Front Suspension and Brakes
The front suspension cross-member provides the mounting for the upper and lower wishbones and steering rack. The cross member is a robust steel fabrication mounted on 4 Metalastic mounts, 2 circular ones at the front, bolting through the chassis rails, and 2 more typical Jaguar V mounts at the rear. Whilst the cross-member in itself does not generally cause problems, rust can be an issue especially on the outer uprights that take the upper wishbone mounts. The earlier conventionally painted cross-members seem in many ways to last longer than the later powder coated version which traps moisture under the higher specification finish and this rust can go unnoticed until the damage is critical.
Given all the suspension locations and engine are mounted on the cross-member it is clearly critical that the 4 cross-member mounts are maintained in very good condition.

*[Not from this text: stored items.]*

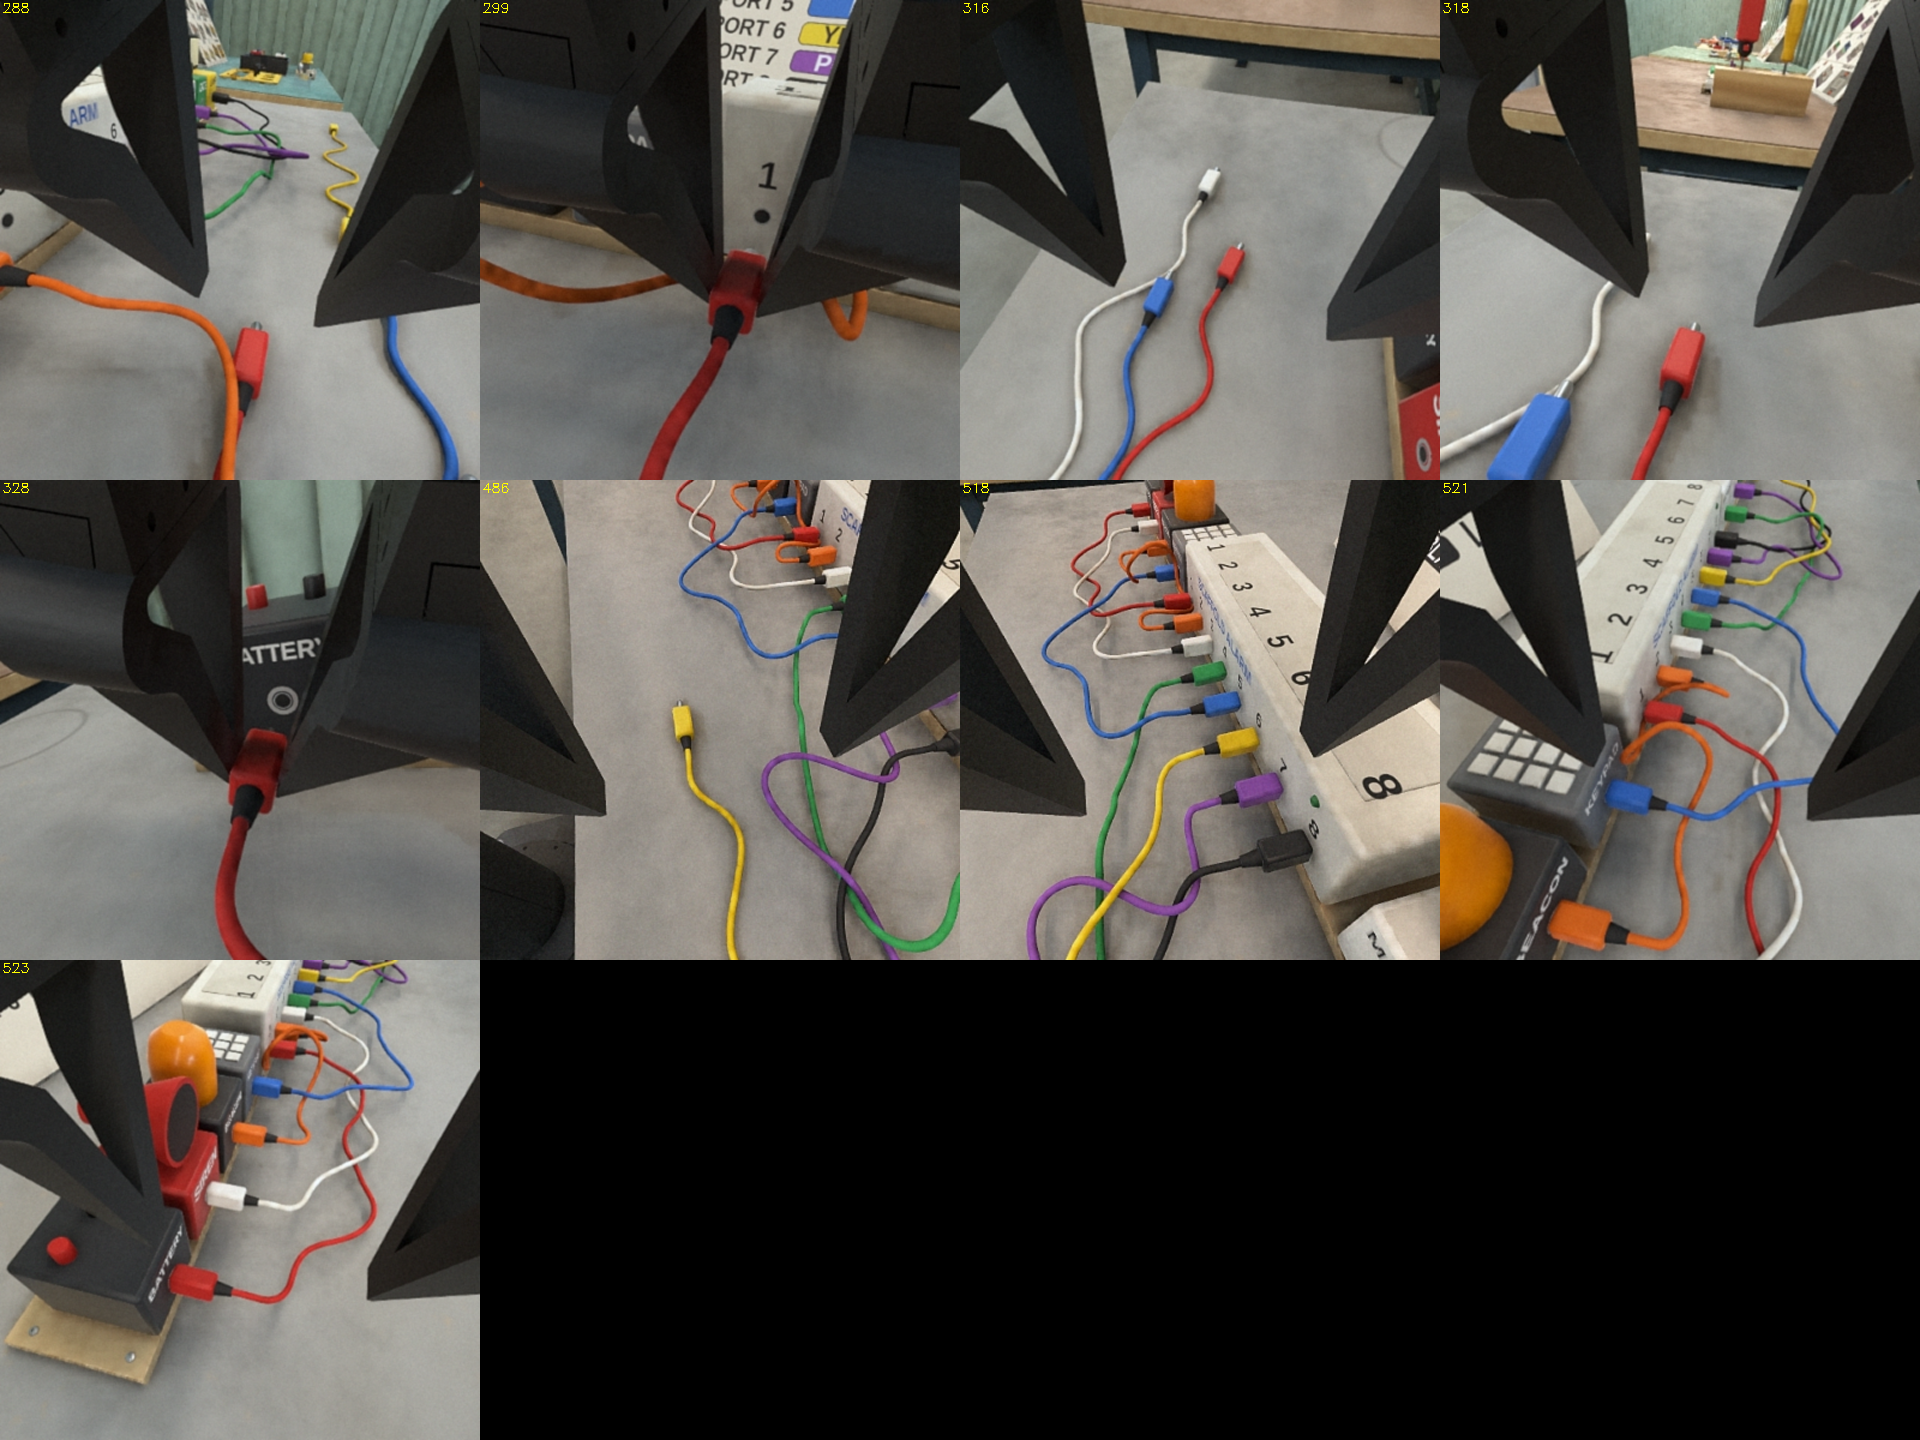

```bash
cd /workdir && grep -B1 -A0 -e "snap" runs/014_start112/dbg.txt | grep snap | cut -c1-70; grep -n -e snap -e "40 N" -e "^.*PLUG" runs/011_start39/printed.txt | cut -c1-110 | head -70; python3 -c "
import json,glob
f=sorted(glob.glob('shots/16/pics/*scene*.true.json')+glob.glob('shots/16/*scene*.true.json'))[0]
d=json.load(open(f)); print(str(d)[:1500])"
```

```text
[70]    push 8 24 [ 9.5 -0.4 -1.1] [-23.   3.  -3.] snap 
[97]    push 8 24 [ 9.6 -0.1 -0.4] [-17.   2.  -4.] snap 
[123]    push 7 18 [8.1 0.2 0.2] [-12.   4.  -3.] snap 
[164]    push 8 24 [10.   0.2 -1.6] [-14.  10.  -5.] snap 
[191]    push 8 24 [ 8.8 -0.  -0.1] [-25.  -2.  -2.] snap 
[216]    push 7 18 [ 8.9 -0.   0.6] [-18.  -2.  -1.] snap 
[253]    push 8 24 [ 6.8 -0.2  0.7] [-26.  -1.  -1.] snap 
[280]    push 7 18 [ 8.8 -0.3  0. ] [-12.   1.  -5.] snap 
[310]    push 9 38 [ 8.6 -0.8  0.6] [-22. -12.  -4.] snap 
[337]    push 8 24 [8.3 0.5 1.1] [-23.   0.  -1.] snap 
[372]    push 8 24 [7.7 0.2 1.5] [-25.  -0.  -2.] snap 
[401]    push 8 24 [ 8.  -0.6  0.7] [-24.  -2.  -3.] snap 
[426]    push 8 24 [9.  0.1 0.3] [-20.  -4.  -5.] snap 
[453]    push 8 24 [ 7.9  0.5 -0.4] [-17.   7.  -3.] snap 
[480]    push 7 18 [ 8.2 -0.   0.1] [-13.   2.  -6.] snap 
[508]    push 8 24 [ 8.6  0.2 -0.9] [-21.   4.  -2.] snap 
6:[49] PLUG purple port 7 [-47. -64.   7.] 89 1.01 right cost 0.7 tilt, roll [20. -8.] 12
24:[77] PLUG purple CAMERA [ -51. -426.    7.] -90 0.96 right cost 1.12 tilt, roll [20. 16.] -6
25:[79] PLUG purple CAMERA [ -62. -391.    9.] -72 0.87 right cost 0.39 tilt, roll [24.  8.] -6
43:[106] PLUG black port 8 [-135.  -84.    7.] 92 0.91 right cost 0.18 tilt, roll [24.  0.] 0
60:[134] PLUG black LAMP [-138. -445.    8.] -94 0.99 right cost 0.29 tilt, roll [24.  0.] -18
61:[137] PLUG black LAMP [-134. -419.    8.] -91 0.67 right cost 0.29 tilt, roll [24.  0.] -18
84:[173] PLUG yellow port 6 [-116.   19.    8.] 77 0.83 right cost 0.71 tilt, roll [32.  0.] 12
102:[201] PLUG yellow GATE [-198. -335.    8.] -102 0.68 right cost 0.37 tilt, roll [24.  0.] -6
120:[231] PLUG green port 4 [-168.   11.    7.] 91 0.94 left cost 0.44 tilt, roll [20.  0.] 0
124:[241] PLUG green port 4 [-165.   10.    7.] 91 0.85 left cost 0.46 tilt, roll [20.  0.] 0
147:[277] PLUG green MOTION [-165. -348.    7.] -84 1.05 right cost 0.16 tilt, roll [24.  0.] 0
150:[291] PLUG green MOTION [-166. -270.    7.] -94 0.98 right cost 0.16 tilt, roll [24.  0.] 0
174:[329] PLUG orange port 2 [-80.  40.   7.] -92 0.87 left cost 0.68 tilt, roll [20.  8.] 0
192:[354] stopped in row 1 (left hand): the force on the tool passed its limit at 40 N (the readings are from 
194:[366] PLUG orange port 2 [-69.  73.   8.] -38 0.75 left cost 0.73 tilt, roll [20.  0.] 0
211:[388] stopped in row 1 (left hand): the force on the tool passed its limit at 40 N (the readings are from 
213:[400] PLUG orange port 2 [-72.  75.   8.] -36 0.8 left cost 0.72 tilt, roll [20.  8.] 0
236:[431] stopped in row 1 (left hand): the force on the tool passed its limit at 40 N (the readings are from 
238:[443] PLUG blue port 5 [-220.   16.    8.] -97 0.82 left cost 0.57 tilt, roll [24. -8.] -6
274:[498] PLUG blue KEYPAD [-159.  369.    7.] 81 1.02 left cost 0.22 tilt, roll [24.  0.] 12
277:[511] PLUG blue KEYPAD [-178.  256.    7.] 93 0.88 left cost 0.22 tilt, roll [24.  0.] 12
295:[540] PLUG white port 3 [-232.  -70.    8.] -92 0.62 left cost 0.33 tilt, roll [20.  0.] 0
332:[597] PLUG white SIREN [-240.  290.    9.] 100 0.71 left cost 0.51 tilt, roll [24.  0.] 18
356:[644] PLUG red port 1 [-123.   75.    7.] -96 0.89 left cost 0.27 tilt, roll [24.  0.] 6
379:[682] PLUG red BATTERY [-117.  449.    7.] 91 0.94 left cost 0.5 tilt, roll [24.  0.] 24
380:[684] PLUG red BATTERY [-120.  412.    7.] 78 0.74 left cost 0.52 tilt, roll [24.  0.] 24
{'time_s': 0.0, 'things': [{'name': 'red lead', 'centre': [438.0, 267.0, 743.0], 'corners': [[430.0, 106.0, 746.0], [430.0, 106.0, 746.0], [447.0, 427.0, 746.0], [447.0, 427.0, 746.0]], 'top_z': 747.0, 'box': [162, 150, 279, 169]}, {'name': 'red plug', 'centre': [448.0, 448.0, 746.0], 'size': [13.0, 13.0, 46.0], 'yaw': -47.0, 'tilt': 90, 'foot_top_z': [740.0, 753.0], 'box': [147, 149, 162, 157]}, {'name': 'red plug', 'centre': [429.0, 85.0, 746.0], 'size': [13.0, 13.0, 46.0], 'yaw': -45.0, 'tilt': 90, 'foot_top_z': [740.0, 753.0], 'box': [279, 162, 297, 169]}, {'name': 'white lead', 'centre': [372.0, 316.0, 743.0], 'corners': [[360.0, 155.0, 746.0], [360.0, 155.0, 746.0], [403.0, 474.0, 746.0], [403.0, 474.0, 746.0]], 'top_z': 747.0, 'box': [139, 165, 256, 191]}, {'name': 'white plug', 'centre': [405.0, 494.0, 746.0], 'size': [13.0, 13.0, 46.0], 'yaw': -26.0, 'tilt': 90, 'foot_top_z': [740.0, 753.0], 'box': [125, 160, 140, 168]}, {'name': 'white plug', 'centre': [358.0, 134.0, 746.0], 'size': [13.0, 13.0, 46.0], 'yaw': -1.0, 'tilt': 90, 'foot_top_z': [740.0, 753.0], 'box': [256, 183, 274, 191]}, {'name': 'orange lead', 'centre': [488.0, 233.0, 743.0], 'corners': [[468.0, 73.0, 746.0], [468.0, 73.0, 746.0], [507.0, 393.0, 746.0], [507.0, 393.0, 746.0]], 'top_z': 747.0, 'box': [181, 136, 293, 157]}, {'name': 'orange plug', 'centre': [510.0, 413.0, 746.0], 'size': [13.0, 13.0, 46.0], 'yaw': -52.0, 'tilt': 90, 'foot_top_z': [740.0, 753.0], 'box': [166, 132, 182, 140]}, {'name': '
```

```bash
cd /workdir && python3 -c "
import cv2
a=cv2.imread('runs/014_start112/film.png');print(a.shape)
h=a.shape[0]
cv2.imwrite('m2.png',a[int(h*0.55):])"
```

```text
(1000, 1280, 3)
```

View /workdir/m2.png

Front suspension is generally extremely robust and requires little in the way of maintenance. However there are a number of obvious upgrades that should be considered. The standard lower wishbone bushes are of very poor design insofar as they are just parallel rubber bushes and can allow the lower wishbones to move fore and aft over time affecting suspension alignment and becoming the source of annoying knocks. Also, with the tendency of the V12 engines, gearboxes and power steering to leak oil the standard wishbone bushes become extremely soft further adding to problems. After market polyurethane “top hat” type bushes provide far better location, better knock prevention and are largely unaffected by years of exposure to oil.
Shimable outer lower balljoints should be replaced for the later style sealed-for-life Lemforder items but beware of the many poor quality copies on the market. Upper wishbone bushes are the Dunlop developed “slipflex” type and are very good but do suffer with age. If they are worn do not replace with after market polyurethane versions but stay with the standard part. They are not easy to check for wear and many XJ-S pass MOT tests despite badly worn lower balljoints and badly worn or seized upper wishbone bushes. Upper balljoints are generally ok but stub axles can become worn, leading to what appears to be excess play in the front wheel bearings which cannot be removed through adjustment of the front wheel bearing endfloat.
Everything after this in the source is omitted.